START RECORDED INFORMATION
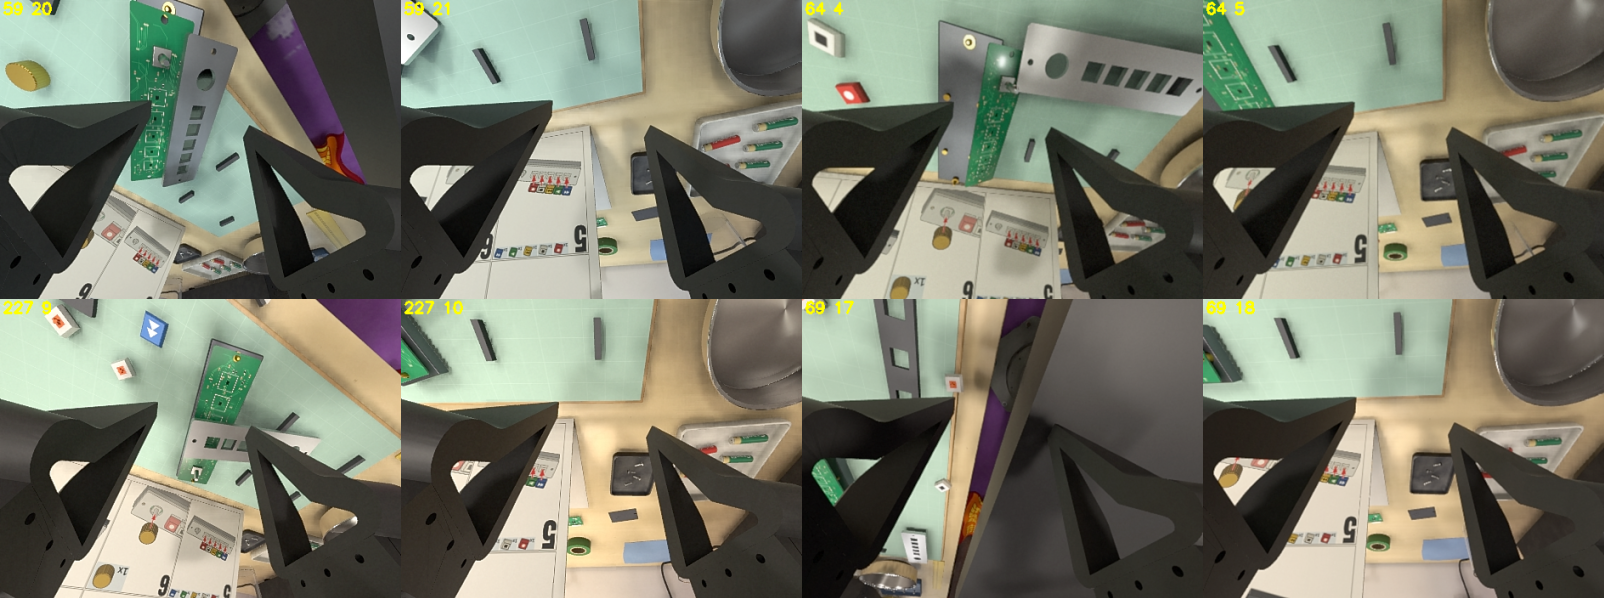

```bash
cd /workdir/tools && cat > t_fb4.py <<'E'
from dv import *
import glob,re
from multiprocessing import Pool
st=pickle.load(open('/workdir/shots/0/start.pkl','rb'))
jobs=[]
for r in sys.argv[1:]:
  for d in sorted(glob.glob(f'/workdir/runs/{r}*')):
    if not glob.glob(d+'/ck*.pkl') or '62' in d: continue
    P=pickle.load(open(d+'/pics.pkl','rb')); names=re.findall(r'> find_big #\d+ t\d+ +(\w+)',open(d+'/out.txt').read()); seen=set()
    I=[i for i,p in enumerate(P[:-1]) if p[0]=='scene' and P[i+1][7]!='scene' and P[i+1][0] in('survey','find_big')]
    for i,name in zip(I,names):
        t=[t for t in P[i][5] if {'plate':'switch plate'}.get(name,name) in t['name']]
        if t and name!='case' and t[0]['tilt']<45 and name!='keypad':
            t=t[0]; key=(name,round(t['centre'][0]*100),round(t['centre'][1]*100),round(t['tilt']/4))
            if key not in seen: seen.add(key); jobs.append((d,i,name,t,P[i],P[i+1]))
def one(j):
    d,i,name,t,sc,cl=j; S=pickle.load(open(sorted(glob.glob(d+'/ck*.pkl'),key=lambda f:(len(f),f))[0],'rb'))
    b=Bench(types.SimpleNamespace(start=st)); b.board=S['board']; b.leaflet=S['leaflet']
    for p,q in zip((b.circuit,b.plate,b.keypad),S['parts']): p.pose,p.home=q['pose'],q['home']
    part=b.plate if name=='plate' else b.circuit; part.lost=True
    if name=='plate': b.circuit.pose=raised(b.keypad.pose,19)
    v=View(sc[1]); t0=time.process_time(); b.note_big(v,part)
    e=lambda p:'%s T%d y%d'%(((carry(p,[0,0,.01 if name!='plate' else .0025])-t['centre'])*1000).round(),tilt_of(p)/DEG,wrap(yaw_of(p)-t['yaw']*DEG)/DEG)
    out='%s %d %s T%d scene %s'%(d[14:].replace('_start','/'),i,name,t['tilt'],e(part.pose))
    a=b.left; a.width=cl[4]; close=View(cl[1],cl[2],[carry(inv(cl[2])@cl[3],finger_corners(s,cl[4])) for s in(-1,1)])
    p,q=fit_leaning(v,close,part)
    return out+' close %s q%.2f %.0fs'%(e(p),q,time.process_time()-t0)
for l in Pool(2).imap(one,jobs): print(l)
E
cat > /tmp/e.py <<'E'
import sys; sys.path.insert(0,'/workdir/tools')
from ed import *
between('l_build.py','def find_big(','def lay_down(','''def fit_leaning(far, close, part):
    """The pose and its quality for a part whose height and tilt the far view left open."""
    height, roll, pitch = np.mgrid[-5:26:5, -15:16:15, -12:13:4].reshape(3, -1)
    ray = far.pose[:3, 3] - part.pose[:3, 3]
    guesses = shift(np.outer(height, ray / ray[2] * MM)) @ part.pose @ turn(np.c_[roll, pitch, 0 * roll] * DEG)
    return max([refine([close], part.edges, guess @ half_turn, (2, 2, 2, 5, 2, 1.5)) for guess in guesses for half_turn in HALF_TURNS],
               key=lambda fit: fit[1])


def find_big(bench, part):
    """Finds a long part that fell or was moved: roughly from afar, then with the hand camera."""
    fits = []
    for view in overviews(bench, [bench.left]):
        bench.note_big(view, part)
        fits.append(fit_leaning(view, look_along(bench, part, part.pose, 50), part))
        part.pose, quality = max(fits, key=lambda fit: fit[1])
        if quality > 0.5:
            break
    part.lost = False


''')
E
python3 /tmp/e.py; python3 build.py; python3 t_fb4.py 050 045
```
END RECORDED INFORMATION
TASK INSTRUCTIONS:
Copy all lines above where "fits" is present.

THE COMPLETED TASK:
    fits = []
        fits.append(fit_leaning(view, look_along(bench, part, part.pose, 50), part))
        part.pose, quality = max(fits, key=lambda fit: fit[1])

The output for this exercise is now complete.